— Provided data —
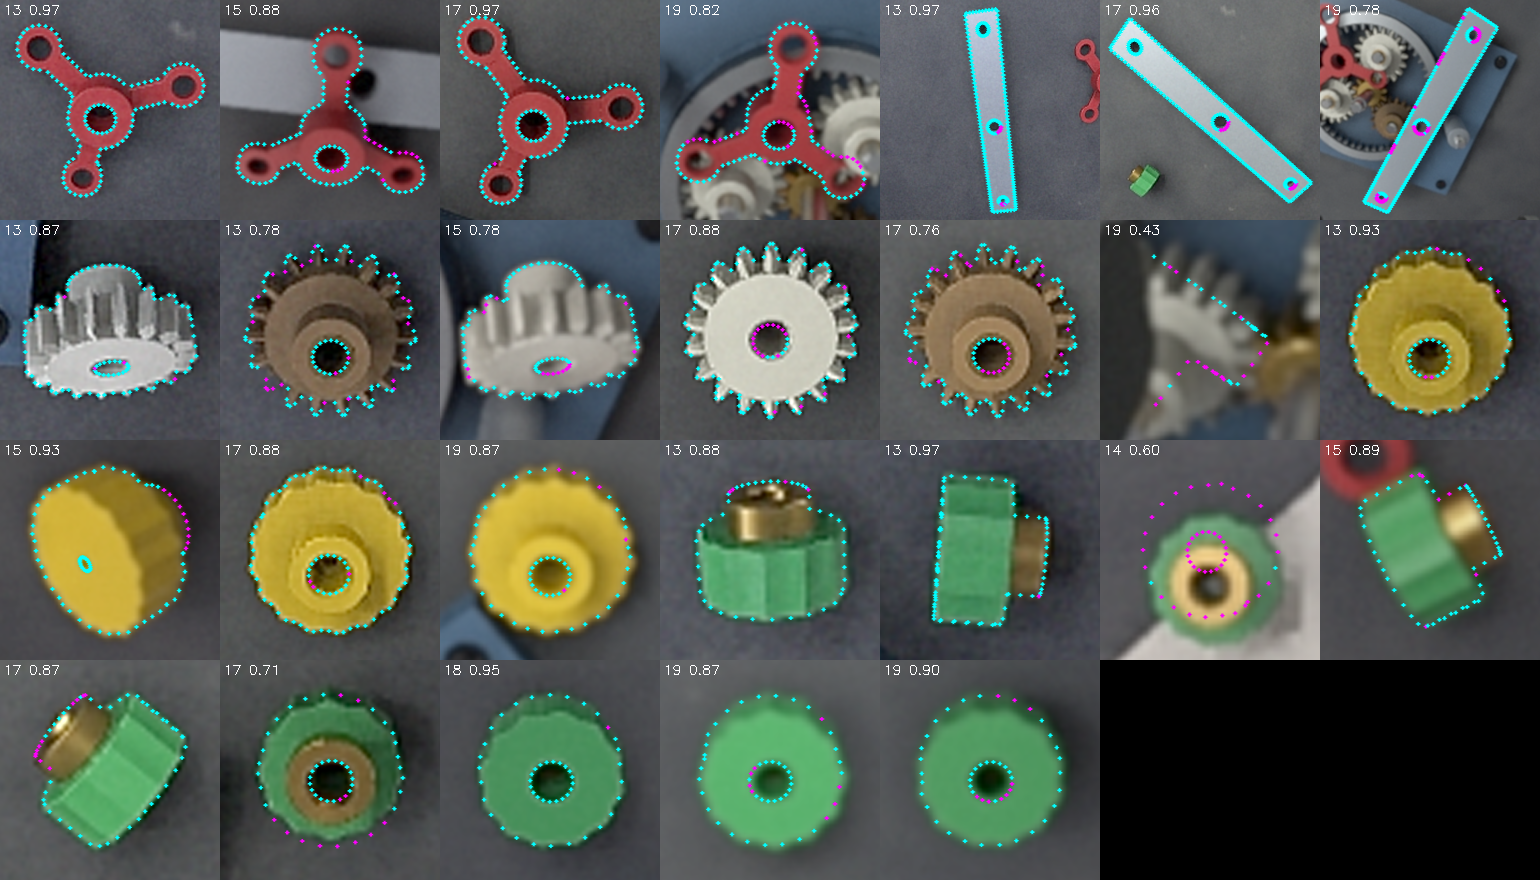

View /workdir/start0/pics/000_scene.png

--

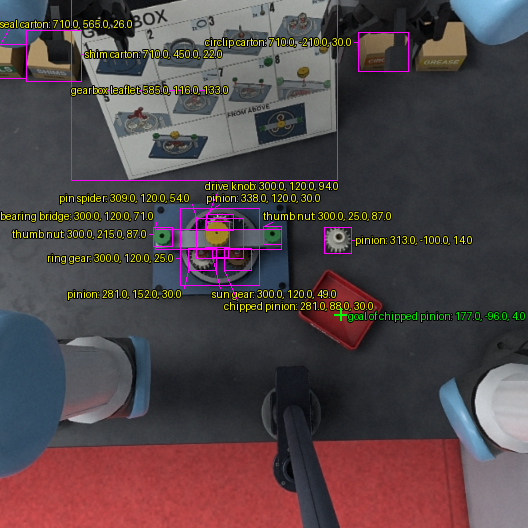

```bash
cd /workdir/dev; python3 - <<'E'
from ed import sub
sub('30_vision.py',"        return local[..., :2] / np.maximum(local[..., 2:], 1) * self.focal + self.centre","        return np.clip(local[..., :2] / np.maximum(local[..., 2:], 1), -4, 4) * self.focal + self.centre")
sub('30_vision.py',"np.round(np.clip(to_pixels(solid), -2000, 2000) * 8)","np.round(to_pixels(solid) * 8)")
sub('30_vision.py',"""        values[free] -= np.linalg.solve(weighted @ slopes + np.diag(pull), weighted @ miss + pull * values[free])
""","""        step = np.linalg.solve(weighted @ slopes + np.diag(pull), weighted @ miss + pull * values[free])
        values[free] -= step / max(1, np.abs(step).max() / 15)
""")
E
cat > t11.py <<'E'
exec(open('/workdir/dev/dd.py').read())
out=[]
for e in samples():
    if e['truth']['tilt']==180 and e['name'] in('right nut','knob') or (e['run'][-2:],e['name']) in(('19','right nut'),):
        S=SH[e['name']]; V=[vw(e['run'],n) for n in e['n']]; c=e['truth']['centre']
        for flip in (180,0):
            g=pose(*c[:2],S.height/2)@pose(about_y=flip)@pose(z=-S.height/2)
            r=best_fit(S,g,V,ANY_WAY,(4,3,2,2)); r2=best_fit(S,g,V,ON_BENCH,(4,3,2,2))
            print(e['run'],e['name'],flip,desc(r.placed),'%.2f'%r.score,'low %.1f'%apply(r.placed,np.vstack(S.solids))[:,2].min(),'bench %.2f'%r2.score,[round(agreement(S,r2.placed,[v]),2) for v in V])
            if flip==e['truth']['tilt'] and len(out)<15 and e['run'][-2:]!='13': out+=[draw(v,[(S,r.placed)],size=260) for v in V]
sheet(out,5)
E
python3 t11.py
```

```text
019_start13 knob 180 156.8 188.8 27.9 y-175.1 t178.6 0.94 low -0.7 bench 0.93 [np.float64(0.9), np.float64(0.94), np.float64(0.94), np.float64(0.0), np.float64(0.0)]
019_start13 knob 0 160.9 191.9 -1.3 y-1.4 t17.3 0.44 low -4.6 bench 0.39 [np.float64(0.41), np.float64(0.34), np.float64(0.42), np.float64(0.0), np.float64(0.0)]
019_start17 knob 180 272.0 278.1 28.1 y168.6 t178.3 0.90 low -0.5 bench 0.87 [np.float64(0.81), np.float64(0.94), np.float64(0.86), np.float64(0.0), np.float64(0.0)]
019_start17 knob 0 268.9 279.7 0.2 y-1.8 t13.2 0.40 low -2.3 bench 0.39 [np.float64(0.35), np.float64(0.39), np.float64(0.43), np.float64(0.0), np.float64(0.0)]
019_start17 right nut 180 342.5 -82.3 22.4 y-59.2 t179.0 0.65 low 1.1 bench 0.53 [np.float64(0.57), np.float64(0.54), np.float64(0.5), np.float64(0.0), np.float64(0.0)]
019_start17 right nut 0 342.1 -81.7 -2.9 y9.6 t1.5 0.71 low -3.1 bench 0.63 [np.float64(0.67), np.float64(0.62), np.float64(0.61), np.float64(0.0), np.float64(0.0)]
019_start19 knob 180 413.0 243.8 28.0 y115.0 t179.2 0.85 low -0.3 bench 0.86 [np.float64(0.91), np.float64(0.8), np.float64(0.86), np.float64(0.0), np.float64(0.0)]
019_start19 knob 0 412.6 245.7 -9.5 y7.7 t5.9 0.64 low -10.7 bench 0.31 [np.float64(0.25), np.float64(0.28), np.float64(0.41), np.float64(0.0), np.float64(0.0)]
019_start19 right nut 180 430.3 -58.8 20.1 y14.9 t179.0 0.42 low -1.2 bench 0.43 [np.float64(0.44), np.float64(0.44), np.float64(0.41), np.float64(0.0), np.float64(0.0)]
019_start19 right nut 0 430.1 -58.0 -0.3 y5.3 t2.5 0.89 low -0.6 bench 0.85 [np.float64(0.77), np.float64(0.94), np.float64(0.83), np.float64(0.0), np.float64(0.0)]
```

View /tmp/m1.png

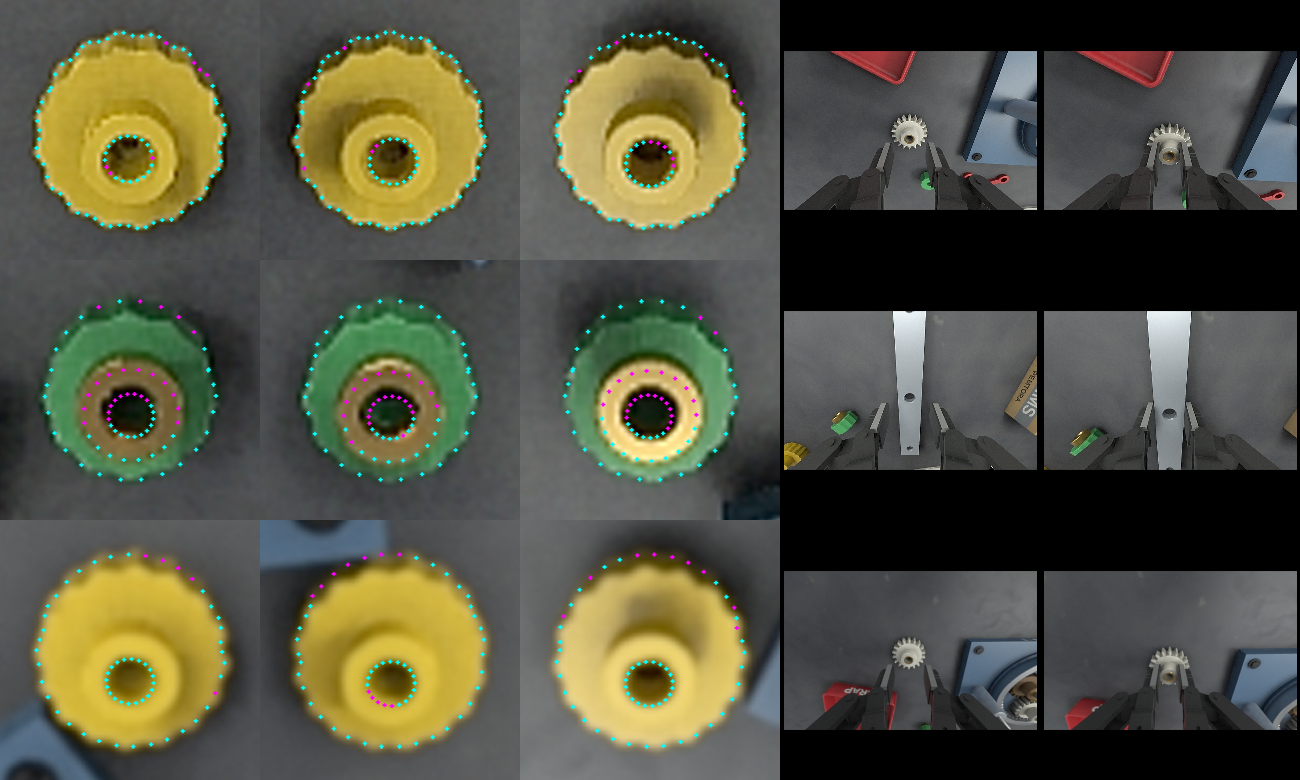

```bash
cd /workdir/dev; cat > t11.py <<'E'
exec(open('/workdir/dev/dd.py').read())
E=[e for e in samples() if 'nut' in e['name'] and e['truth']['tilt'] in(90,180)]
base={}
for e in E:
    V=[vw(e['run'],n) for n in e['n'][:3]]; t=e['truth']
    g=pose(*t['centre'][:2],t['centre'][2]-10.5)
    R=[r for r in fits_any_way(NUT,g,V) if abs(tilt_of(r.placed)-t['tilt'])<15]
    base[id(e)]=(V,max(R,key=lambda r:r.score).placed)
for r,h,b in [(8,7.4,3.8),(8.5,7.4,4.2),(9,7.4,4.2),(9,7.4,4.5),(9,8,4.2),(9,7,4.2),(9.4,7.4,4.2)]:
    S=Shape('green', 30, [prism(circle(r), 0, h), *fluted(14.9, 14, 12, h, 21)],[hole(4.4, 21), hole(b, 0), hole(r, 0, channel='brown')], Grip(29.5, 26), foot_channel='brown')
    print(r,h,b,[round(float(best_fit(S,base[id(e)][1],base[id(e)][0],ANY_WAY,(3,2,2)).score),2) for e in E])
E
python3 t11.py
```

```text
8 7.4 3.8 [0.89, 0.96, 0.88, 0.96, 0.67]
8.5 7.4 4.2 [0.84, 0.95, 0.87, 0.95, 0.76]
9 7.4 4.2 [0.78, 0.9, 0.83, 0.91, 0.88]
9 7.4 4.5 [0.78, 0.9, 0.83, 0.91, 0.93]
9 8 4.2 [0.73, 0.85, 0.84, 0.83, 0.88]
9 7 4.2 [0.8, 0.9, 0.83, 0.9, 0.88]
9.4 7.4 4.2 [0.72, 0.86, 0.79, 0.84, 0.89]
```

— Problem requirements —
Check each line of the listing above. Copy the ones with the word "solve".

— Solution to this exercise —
sub('30_vision.py',"""        values[free] -= np.linalg.solve(weighted @ slopes + np.diag(pull), weighted @ miss + pull * values[free])
""","""        step = np.linalg.solve(weighted @ slopes + np.diag(pull), weighted @ miss + pull * values[free])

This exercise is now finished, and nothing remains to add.